Not far behind this coming capability to generate simple games will be the capability to generate complex games: “an open-world fantasy RPG in a steampunk version of early Napoleonic France.” Of course, these are extremely broad parameters — much broader than regenerating a film from a specified script — but nothing will stop you from being able to refine the parameters as you play; “make the progression more like Skyrim,” or “make the bosses more like Elden Ring,” and the AI will also be learning about you and your preferences over time.

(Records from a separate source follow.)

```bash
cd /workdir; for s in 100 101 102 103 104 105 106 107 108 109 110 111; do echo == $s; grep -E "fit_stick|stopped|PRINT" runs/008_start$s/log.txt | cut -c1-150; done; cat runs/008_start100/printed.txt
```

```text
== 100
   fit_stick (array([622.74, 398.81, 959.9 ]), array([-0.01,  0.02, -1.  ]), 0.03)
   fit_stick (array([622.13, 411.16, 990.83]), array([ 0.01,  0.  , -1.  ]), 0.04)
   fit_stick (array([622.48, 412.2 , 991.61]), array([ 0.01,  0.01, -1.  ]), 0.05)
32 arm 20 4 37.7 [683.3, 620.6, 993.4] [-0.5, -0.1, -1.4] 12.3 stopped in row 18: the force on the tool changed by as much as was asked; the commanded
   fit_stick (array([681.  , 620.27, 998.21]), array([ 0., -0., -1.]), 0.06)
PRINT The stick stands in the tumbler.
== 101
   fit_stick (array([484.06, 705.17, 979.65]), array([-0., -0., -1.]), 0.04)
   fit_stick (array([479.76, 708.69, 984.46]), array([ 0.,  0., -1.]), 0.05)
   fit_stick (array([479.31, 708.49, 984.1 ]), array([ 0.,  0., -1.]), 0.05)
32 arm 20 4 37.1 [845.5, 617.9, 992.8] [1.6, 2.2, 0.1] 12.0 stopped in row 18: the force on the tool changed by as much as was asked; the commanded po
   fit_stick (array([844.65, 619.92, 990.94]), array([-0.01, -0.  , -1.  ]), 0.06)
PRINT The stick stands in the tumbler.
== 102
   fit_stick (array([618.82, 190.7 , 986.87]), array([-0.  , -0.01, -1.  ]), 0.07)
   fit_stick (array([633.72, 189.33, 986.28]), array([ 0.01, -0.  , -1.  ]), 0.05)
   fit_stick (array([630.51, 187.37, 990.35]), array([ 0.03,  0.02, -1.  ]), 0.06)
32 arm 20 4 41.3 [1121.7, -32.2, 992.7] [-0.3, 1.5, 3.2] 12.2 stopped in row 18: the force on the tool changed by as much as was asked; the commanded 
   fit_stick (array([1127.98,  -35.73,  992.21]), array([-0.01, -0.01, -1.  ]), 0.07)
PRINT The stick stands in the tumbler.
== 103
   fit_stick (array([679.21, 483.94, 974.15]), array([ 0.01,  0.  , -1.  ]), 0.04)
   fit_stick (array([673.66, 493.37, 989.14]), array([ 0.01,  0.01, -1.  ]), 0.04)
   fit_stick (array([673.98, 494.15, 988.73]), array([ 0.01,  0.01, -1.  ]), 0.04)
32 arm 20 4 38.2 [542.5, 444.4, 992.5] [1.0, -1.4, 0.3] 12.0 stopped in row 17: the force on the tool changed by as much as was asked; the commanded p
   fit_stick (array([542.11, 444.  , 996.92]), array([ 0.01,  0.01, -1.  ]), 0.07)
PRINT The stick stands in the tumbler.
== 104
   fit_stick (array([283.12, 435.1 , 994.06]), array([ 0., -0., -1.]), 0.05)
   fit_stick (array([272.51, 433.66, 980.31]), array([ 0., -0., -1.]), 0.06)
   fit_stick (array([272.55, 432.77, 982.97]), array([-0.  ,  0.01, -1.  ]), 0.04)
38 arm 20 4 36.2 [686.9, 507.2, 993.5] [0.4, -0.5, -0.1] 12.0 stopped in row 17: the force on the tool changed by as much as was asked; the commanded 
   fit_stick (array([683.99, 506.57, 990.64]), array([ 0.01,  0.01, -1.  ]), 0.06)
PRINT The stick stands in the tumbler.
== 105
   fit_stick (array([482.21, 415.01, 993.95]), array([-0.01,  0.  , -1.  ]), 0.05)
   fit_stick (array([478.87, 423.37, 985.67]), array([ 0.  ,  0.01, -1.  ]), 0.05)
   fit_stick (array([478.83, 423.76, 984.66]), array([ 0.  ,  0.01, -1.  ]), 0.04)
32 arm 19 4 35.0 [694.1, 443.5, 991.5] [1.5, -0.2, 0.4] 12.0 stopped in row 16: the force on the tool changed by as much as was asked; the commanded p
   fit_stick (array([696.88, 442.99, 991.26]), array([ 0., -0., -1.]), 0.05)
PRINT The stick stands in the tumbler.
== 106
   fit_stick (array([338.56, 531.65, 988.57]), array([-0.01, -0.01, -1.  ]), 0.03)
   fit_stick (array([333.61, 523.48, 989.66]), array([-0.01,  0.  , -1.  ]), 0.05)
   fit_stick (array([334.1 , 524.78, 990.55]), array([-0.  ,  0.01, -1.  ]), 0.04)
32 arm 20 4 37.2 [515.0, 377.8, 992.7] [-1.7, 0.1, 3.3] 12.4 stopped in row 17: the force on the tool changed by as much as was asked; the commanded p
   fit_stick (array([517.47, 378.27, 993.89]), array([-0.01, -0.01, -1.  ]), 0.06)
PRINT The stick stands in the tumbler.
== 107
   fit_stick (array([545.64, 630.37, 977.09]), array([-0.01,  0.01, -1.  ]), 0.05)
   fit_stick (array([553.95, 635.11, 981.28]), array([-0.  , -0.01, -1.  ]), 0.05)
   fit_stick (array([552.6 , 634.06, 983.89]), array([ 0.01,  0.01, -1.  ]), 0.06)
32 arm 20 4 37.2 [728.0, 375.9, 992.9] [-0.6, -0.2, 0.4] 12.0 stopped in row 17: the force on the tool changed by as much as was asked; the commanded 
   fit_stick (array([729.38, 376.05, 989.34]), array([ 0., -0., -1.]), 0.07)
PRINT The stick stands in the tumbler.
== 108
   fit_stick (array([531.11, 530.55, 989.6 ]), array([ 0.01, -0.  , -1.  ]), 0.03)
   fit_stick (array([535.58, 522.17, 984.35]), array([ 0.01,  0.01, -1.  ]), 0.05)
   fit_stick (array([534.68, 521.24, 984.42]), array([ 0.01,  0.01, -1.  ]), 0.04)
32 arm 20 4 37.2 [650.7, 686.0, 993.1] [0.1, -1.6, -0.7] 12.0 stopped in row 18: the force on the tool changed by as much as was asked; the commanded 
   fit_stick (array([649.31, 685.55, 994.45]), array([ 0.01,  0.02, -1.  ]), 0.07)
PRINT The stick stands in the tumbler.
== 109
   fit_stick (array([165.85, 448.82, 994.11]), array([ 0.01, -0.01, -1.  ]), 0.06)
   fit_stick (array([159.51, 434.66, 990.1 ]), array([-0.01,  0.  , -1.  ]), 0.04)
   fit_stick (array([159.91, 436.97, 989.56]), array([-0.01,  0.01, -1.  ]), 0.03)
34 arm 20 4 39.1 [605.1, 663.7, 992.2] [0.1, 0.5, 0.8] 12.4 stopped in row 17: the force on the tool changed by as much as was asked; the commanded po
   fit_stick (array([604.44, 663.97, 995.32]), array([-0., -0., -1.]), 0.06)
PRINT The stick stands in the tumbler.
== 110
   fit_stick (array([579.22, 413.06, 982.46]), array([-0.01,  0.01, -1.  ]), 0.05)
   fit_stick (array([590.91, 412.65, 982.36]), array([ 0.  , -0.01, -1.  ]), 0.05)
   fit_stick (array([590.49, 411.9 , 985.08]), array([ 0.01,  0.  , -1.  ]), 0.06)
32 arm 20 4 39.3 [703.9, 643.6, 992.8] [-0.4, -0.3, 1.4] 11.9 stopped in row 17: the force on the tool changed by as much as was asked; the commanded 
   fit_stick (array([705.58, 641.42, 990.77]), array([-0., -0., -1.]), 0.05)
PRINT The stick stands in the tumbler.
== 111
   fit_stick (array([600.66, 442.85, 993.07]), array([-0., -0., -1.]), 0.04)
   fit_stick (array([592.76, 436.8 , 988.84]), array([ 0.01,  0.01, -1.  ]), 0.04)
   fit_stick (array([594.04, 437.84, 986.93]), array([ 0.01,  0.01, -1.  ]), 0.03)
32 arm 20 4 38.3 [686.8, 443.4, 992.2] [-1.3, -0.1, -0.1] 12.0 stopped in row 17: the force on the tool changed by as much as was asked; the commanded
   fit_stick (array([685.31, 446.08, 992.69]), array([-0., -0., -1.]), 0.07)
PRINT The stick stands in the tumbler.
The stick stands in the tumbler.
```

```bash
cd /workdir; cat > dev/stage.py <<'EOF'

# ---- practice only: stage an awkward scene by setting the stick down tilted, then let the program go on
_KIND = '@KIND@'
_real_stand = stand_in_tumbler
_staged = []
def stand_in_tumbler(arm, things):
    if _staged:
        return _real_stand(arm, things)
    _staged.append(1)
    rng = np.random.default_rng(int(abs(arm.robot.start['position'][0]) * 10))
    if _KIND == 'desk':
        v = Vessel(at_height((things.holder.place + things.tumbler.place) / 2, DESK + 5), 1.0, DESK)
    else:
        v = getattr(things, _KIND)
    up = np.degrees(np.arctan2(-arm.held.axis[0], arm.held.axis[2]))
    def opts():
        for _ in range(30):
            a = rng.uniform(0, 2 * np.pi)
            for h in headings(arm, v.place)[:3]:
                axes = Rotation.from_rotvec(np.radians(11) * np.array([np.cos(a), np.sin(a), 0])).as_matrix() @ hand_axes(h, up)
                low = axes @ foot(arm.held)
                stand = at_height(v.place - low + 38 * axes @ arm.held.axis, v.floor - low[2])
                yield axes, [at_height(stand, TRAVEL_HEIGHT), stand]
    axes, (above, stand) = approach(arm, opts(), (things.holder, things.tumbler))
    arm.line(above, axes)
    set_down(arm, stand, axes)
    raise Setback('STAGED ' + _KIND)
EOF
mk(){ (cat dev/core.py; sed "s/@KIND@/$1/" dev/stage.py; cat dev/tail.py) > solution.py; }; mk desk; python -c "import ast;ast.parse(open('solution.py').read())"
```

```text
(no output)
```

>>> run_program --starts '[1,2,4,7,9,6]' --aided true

It is obvious that content can be modified, so it poses the question, “What’s the difference?” In the middle of Jordan Peele’s Demolition Man, could I not simply say “let me play now,” and immediately take control of Millie Bobby Brown as officer Spartan? While I can’t tell you how to build this thing yet, I can tell you for sure that it will arrive as a simulation running a script, not as a linear sequence of authored images being rendered out one frame at a time. This will allow you to easily play the game.

We can be afraid of the day when all of our cultural content will be replaced by computers. But it’s not easy. Two types of artists exist: performers that can do verbs well and creators who are skilled at making nouns beautiful (most artists have a little of each). Creators have had a huge advantage over performers in the last century with the advent of television, entertainment industry industrialization, and central control of the economics of made artifacts. However, this historical anomaly is not common. The balance changed in the last 10,000 years of human civilization. Since Napster brought down the music industry to the bottom, linear listening on plastic discs was no longer possible.

In the future — potentially as soon as 2032 — the process of making digital nouns beautifully will be fully automated. While this may not stop us from making digital nouns, it will make our work more difficult. Nor will it impact our desire to perform… to play. Although computers are not allowed to win chess games or lose against humans, it does not stop them from playing, learning to play well, and wanting to improve their skills. We humans will never stop admiring the work of others. Our fascination with defining our boundaries and being able to be what we want is inextricable.